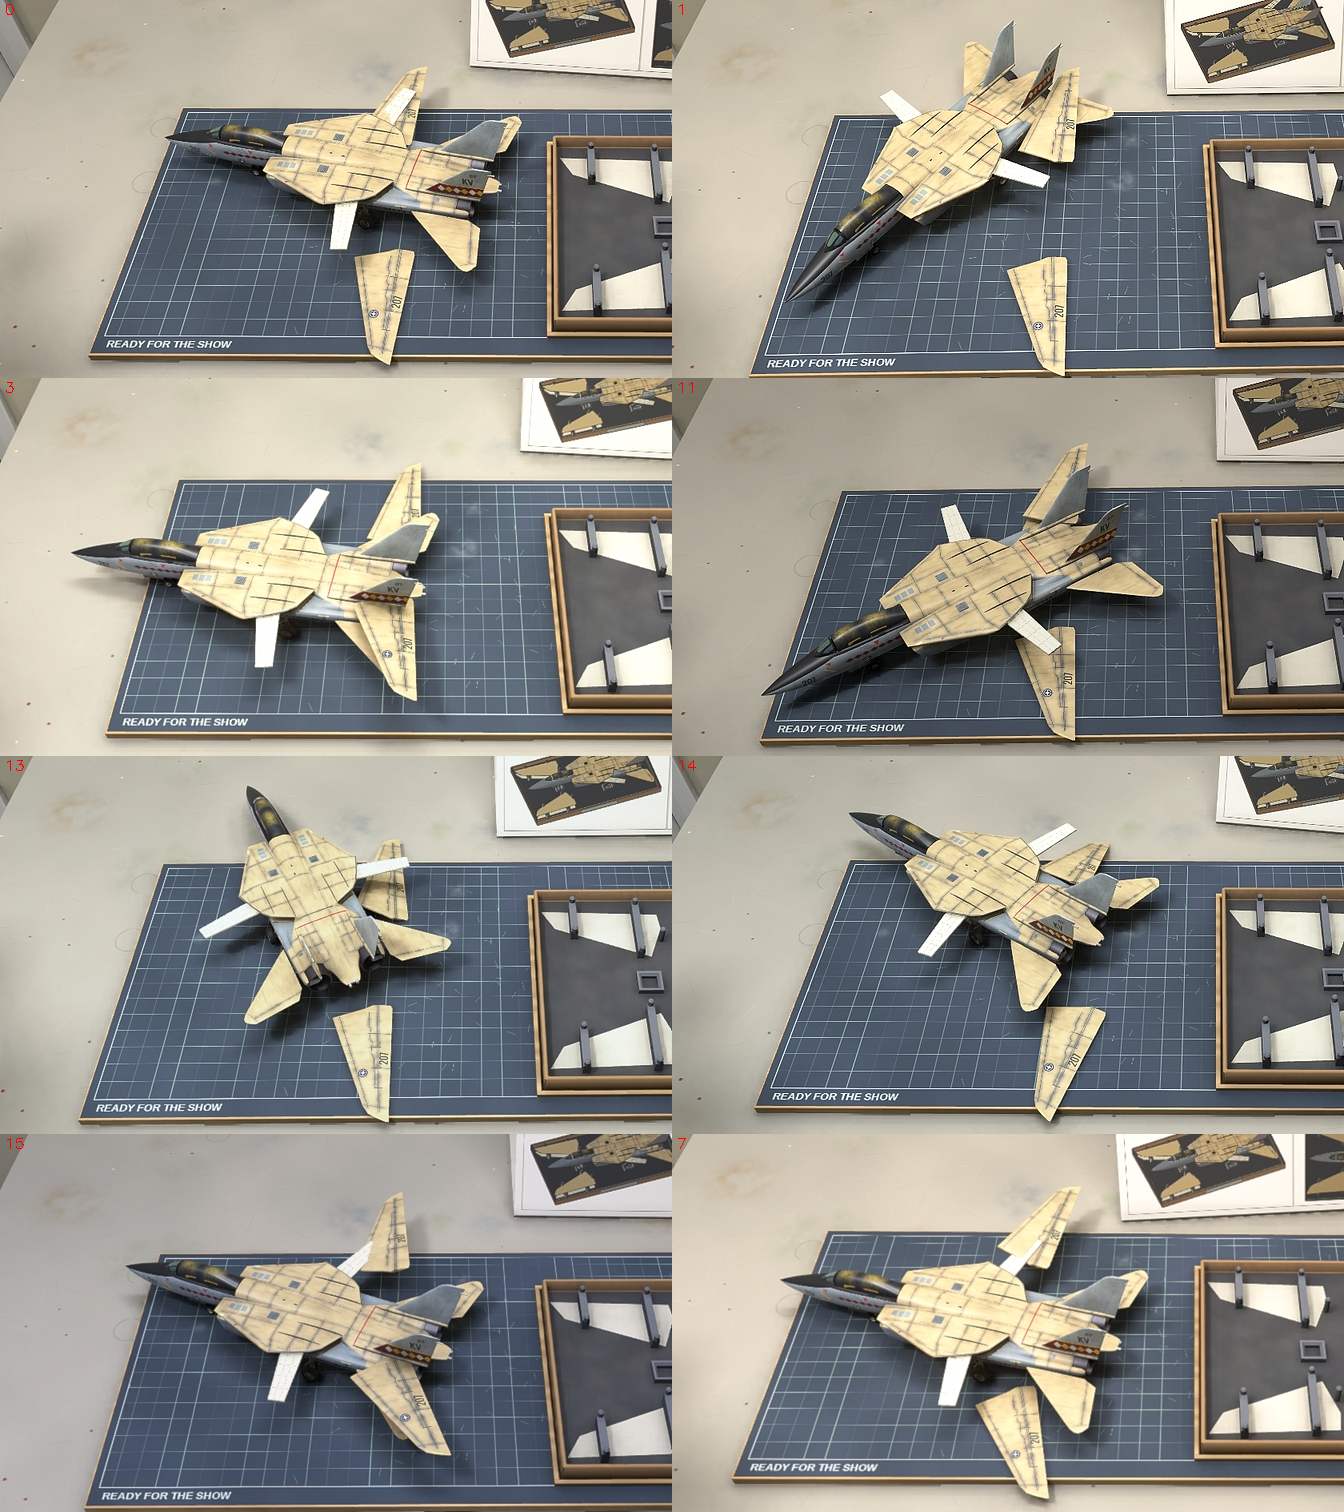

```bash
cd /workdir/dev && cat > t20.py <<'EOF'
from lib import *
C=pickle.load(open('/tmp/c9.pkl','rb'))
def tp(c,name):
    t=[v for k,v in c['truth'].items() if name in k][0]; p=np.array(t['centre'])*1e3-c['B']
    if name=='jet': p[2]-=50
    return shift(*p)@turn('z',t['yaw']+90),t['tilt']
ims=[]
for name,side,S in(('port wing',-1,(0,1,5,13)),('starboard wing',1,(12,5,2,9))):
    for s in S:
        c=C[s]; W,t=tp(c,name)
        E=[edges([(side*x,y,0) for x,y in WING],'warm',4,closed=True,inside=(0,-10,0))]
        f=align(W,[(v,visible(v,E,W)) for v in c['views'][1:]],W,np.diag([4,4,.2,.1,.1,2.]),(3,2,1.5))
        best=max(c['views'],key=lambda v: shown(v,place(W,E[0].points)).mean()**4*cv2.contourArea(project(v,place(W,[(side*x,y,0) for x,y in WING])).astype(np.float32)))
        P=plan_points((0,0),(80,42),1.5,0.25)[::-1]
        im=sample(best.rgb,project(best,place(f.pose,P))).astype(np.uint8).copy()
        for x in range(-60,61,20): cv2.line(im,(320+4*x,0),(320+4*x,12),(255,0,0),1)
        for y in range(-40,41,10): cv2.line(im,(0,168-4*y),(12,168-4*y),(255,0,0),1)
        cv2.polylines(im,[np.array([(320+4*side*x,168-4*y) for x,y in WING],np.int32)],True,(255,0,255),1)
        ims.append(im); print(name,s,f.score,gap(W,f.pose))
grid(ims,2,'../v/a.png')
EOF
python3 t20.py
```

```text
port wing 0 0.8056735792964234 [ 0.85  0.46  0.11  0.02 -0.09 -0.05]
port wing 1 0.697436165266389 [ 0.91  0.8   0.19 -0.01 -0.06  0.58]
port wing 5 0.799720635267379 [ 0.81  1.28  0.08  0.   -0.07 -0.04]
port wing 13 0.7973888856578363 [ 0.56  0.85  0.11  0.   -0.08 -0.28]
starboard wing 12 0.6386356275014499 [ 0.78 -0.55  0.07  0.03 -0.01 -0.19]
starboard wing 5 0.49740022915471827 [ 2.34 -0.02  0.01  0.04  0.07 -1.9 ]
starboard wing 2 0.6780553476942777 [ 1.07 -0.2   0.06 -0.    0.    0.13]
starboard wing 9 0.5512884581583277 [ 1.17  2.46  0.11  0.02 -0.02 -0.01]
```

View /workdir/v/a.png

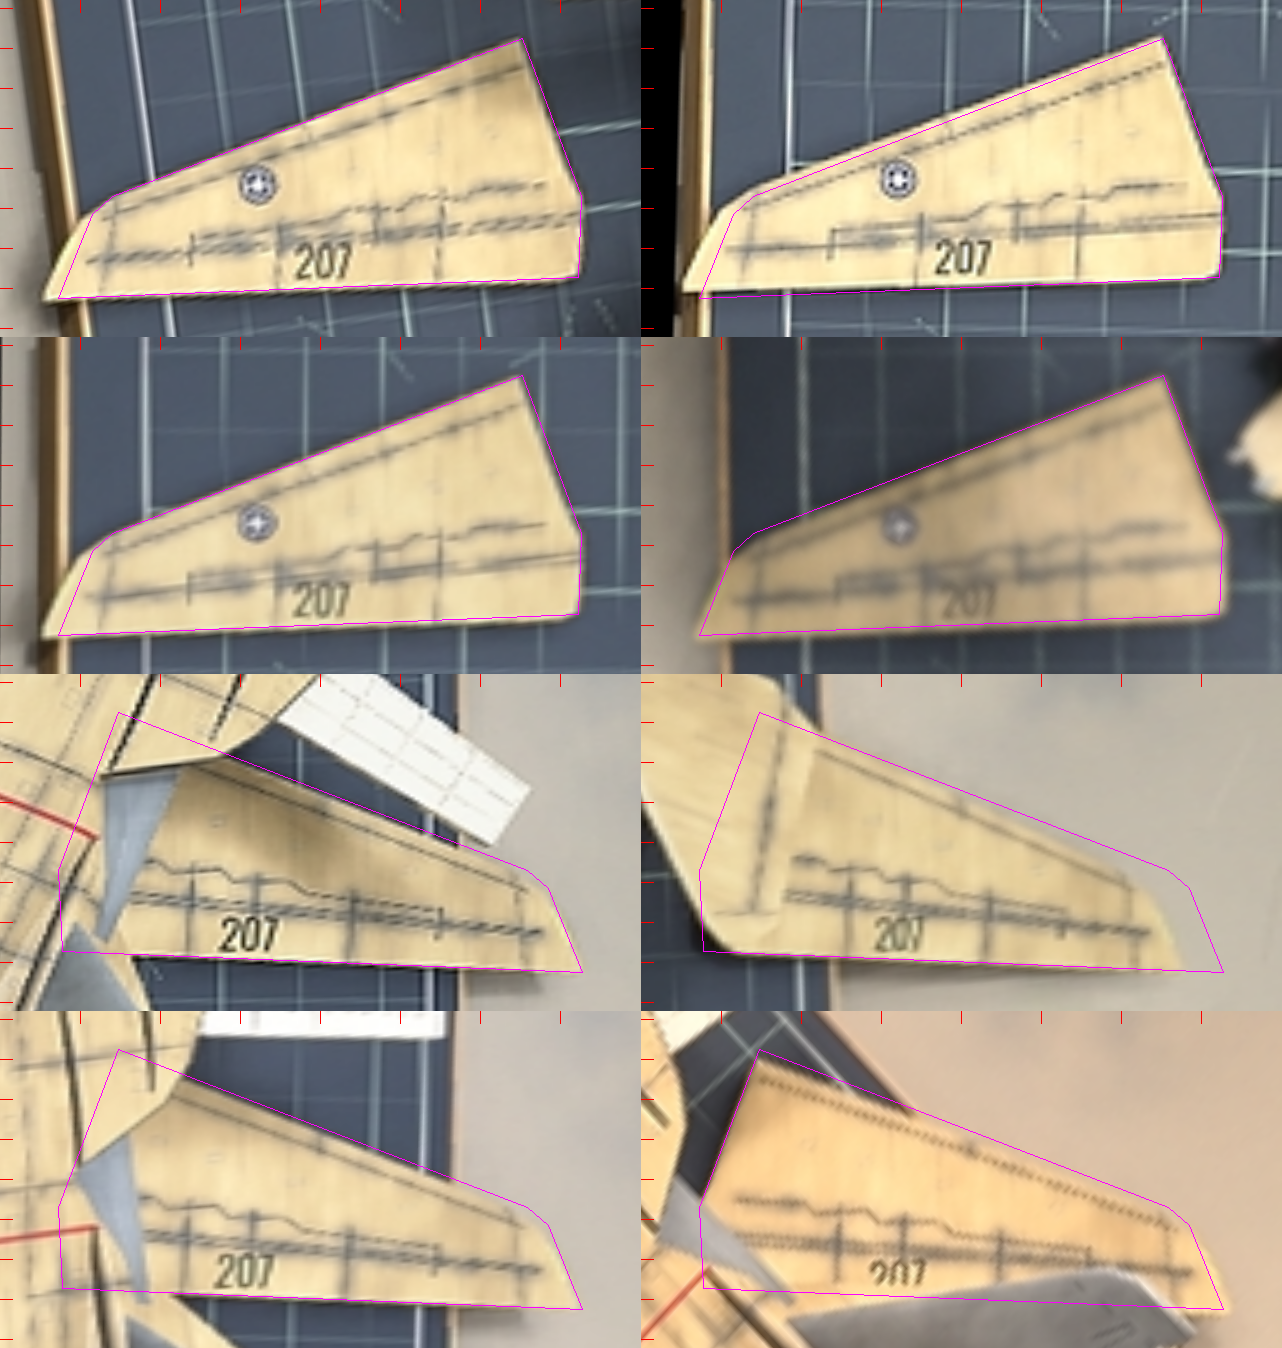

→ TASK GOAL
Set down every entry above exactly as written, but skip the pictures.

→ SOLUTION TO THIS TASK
```bash
cd /workdir/dev && cat > t20.py <<'EOF'
from lib import *
C=pickle.load(open('/tmp/c9.pkl','rb'))
def tp(c,name):
    t=[v for k,v in c['truth'].items() if name in k][0]; p=np.array(t['centre'])*1e3-c['B']
    if name=='jet': p[2]-=50
    return shift(*p)@turn('z',t['yaw']+90),t['tilt']
ims=[]
for name,side,S in(('port wing',-1,(0,1,5,13)),('starboard wing',1,(12,5,2,9))):
    for s in S:
        c=C[s]; W,t=tp(c,name)
        E=[edges([(side*x,y,0) for x,y in WING],'warm',4,closed=True,inside=(0,-10,0))]
        f=align(W,[(v,visible(v,E,W)) for v in c['views'][1:]],W,np.diag([4,4,.2,.1,.1,2.]),(3,2,1.5))
        best=max(c['views'],key=lambda v: shown(v,place(W,E[0].points)).mean()**4*cv2.contourArea(project(v,place(W,[(side*x,y,0) for x,y in WING])).astype(np.float32)))
        P=plan_points((0,0),(80,42),1.5,0.25)[::-1]
        im=sample(best.rgb,project(best,place(f.pose,P))).astype(np.uint8).copy()
        for x in range(-60,61,20): cv2.line(im,(320+4*x,0),(320+4*x,12),(255,0,0),1)
        for y in range(-40,41,10): cv2.line(im,(0,168-4*y),(12,168-4*y),(255,0,0),1)
        cv2.polylines(im,[np.array([(320+4*side*x,168-4*y) for x,y in WING],np.int32)],True,(255,0,255),1)
        ims.append(im); print(name,s,f.score,gap(W,f.pose))
grid(ims,2,'../v/a.png')
EOF
python3 t20.py
```

```text
port wing 0 0.8056735792964234 [ 0.85  0.46  0.11  0.02 -0.09 -0.05]
port wing 1 0.697436165266389 [ 0.91  0.8   0.19 -0.01 -0.06  0.58]
port wing 5 0.799720635267379 [ 0.81  1.28  0.08  0.   -0.07 -0.04]
port wing 13 0.7973888856578363 [ 0.56  0.85  0.11  0.   -0.08 -0.28]
starboard wing 12 0.6386356275014499 [ 0.78 -0.55  0.07  0.03 -0.01 -0.19]
starboard wing 5 0.49740022915471827 [ 2.34 -0.02  0.01  0.04  0.07 -1.9 ]
starboard wing 2 0.6780553476942777 [ 1.07 -0.2   0.06 -0.    0.    0.13]
starboard wing 9 0.5512884581583277 [ 1.17  2.46  0.11  0.02 -0.02 -0.01]
```

View /workdir/v/a.png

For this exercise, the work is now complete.